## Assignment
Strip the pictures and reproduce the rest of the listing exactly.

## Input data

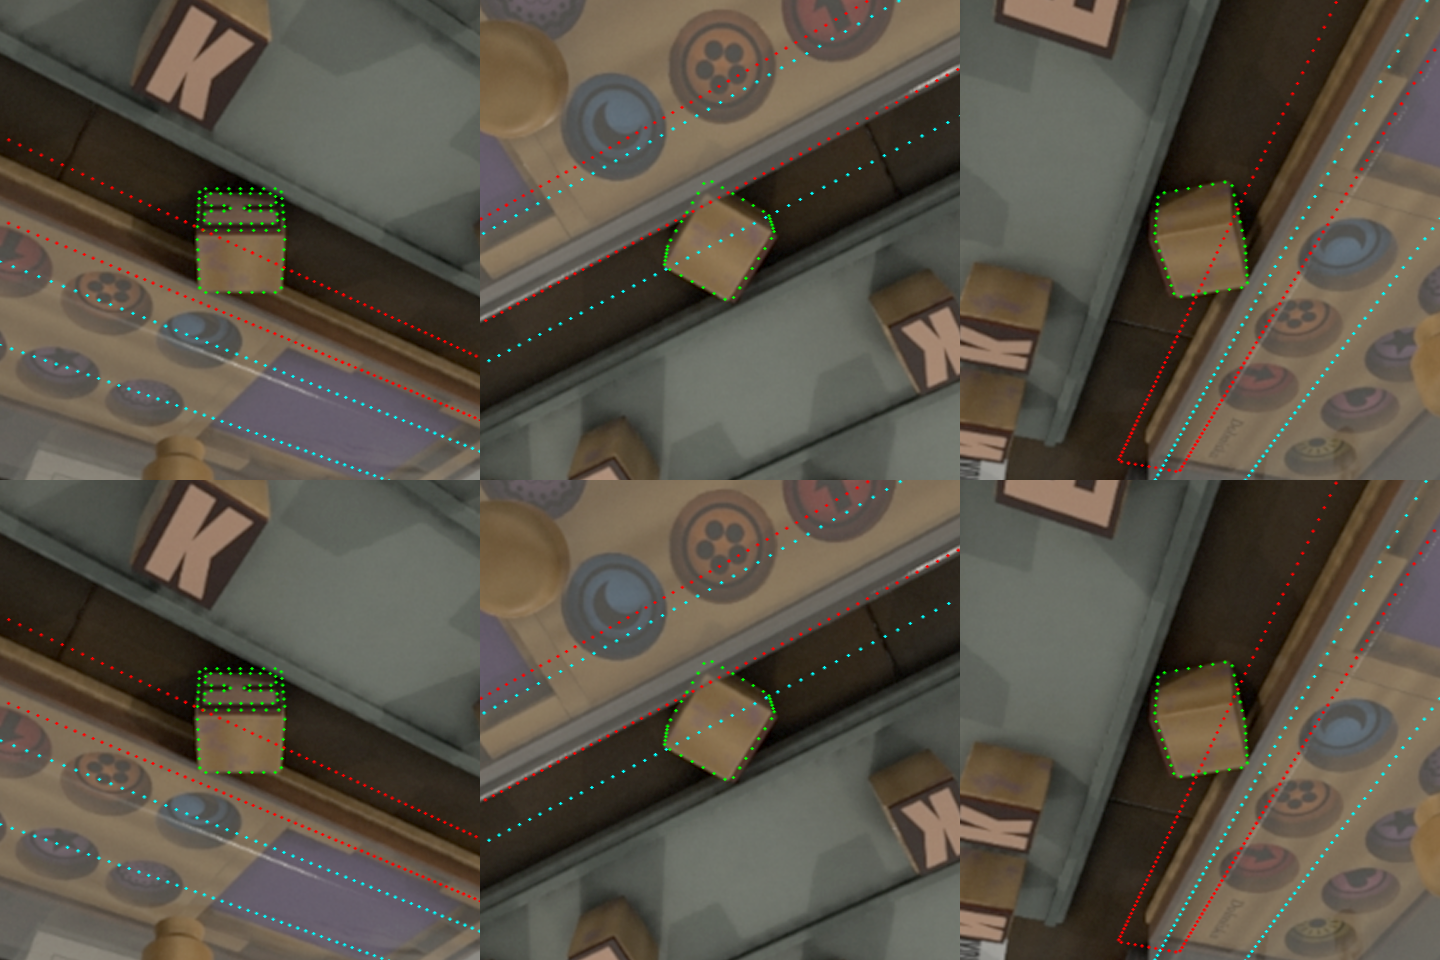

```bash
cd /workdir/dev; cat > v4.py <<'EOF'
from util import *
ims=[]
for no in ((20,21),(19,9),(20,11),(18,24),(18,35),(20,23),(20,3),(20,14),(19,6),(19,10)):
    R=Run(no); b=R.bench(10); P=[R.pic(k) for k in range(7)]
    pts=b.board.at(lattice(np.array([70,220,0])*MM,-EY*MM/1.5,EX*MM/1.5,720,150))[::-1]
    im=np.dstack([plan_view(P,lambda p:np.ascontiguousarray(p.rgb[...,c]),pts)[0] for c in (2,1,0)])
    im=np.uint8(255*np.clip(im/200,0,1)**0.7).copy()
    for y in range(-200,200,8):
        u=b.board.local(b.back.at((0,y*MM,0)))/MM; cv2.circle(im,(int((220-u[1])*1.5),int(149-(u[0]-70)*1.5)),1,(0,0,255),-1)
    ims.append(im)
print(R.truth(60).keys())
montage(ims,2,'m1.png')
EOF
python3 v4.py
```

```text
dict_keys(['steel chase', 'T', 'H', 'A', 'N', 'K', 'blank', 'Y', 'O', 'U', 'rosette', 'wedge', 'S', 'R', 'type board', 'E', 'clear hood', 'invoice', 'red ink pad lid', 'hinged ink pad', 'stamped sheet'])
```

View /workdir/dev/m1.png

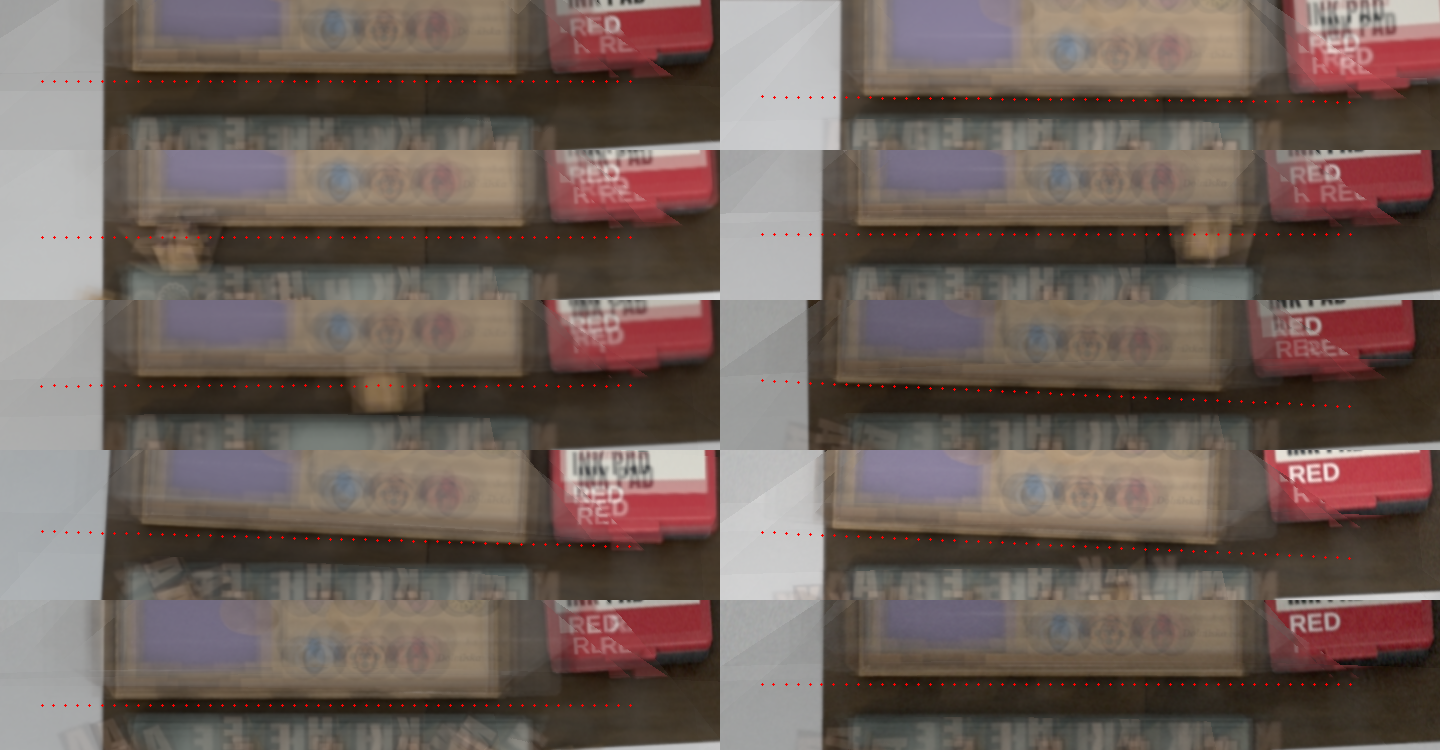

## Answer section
```bash
cd /workdir/dev; cat > v4.py <<'EOF'
from util import *
ims=[]
for no in ((20,21),(19,9),(20,11),(18,24),(18,35),(20,23),(20,3),(20,14),(19,6),(19,10)):
    R=Run(no); b=R.bench(10); P=[R.pic(k) for k in range(7)]
    pts=b.board.at(lattice(np.array([70,220,0])*MM,-EY*MM/1.5,EX*MM/1.5,720,150))[::-1]
    im=np.dstack([plan_view(P,lambda p:np.ascontiguousarray(p.rgb[...,c]),pts)[0] for c in (2,1,0)])
    im=np.uint8(255*np.clip(im/200,0,1)**0.7).copy()
    for y in range(-200,200,8):
        u=b.board.local(b.back.at((0,y*MM,0)))/MM; cv2.circle(im,(int((220-u[1])*1.5),int(149-(u[0]-70)*1.5)),1,(0,0,255),-1)
    ims.append(im)
print(R.truth(60).keys())
montage(ims,2,'m1.png')
EOF
python3 v4.py
```

```text
dict_keys(['steel chase', 'T', 'H', 'A', 'N', 'K', 'blank', 'Y', 'O', 'U', 'rosette', 'wedge', 'S', 'R', 'type board', 'E', 'clear hood', 'invoice', 'red ink pad lid', 'hinged ink pad', 'stamped sheet'])
```

View /workdir/dev/m1.png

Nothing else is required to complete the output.